5. The desiccator housing of claim 1, wherein the first housing portion comprises a plurality of ridges and the second housing portion comprises a plurality of recesses.

6. The desiccator housing of claim 1, the desiccator housing further comprising at least one fastener hole configured to accept a fastener to secure the desiccator housing to an assembly.

7. The desiccator housing of claim 1, the desiccator housing further comprising an opening that enables a desiccant material to be inserted inside the desiccator housing.

8. A desiccator, comprising:

a desiccant material; and

a desiccator housing containing the desiccant material, the desiccator housing comprising:

a hollow structure with a plurality of walls, the walls comprising:

a first housing portion having a first wall thickness and a first permeability;

and

9. The desiccator of claim 8, wherein the first wall thickness is greater than the second wall thickness, and the first permeability is less than the second permeability.

10. The desiccator of claim 8, wherein the second permeability is relatively high such that the second housing portion is configured to act as a filter for the desiccator housing, and the first permeability is relatively low such that the first housing portion is not configured to act as a filter.

11. The desiccator of claim 8, wherein the first wall thickness is achieved using a higher laser power during the SLS process than a laser power used to achieve the second wall thickness.

12. The desiccator of claim 8, wherein the first housing portion comprises a plurality of ridges and the second housing portion comprises a plurality of recesses.

13. The desiccator of claim 8, the desiccator housing further comprising at least one fastener hole configured to accept a fastener to secure the desiccator housing to an assembly.

14. The desiccator of claim 8, the desiccator housing further comprising an opening that enables the desiccant material to be inserted inside the desiccator housing.

15. (Currently Withdrawn) A method of forming a desiccator housing, comprising:

operating a laser in a selective laser sintering (SLS) process to form a first housing portion of a desiccator housing, the first housing portion having a first wall thickness and a first permeability; and

operating the laser in the SLS process to form a second housing portion of the desiccator housing, the second housing portion having a second wall thickness and a second permeability,

wherein a power of the laser is selected such that the first wall thickness provides the first permeability and the second wall thickness provides the second permeability.

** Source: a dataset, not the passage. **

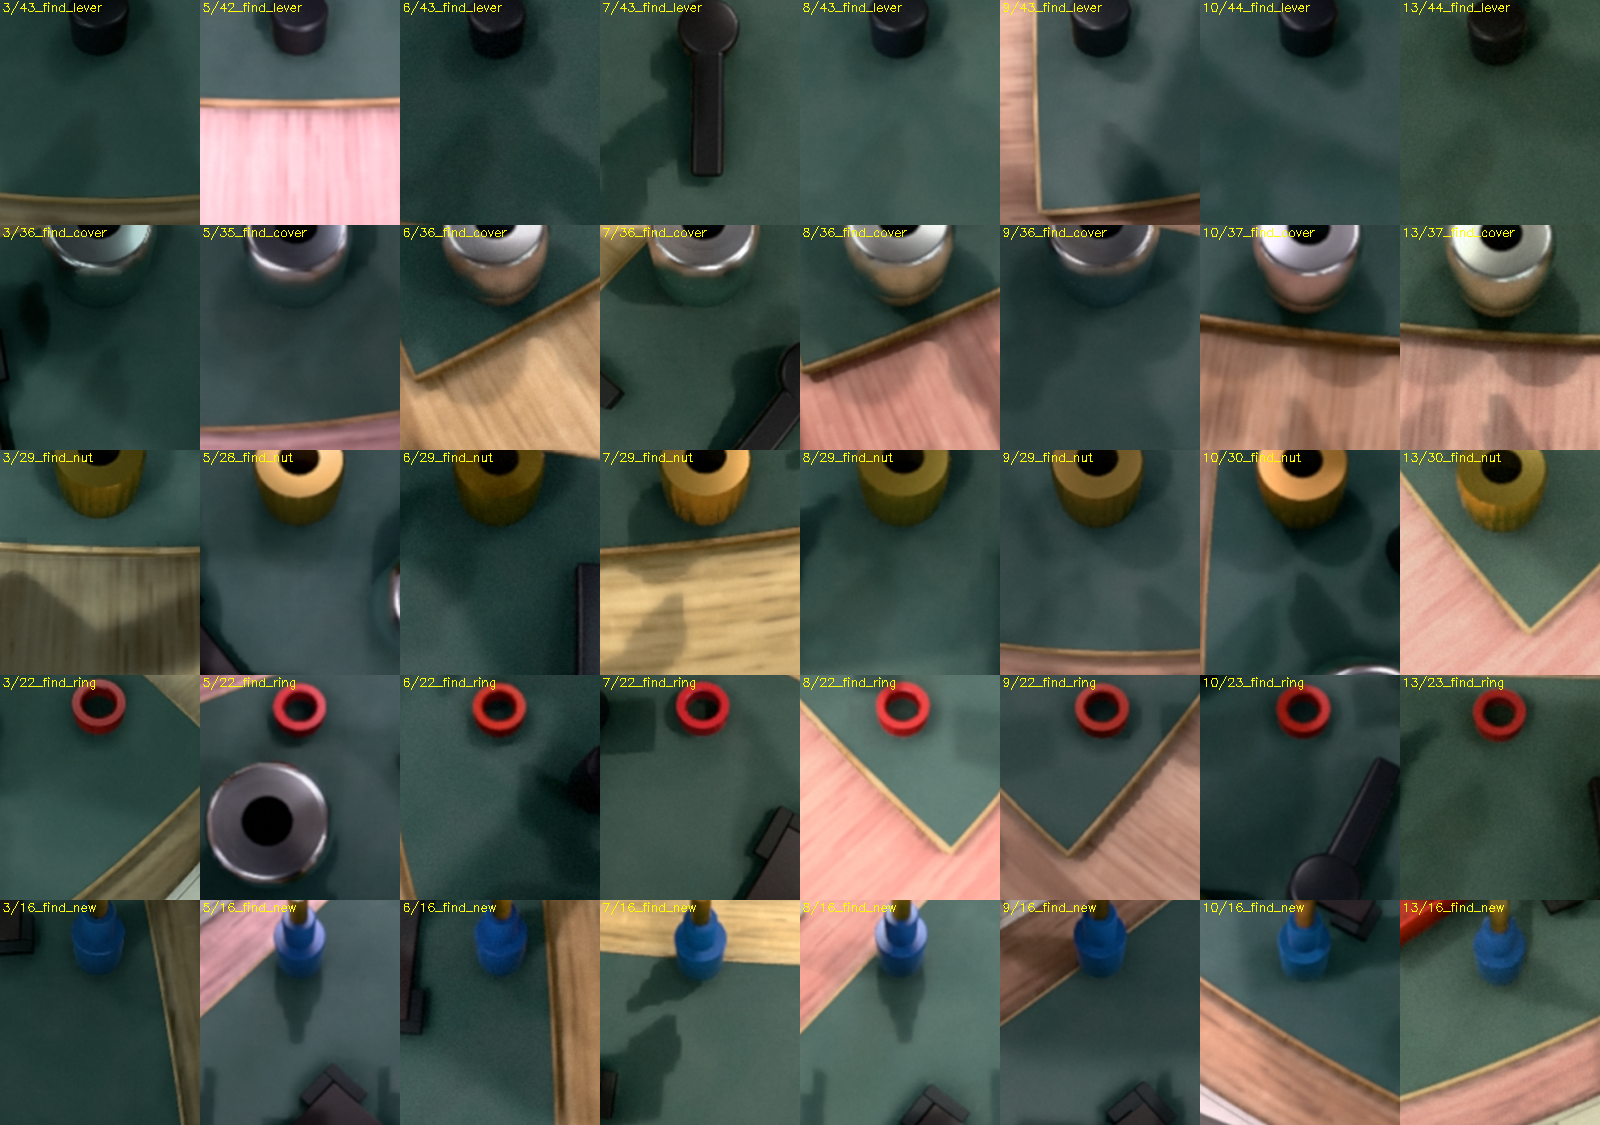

16. The method of claim 15, wherein the first wall thickness is greater than the second wall thickness, and the first permeability is less than the second permeability.

17. The method of claim 15, wherein the second permeability is relatively high such that the second housing portion is configured to act as a filter for the desiccator housing, and the first permeability is relatively low such that the first housing portion is not configured to act as a filter.

18. The method of claim 15, wherein the first wall thickness is achieved using a higher laser power during the SLS process than a laser power used to achieve the second wall thickness.

19. The method of claim 15, wherein the first housing portion comprises a plurality of ridges and the second housing portion comprises a plurality of recesses.

20. The method of claim 15, further comprising:

operating the laser in the SLS process to provide at least one fastener hole in the desiccator housing, the at least one fastener hole configured to accept a fastener to secure the desiccator housing to an assembly.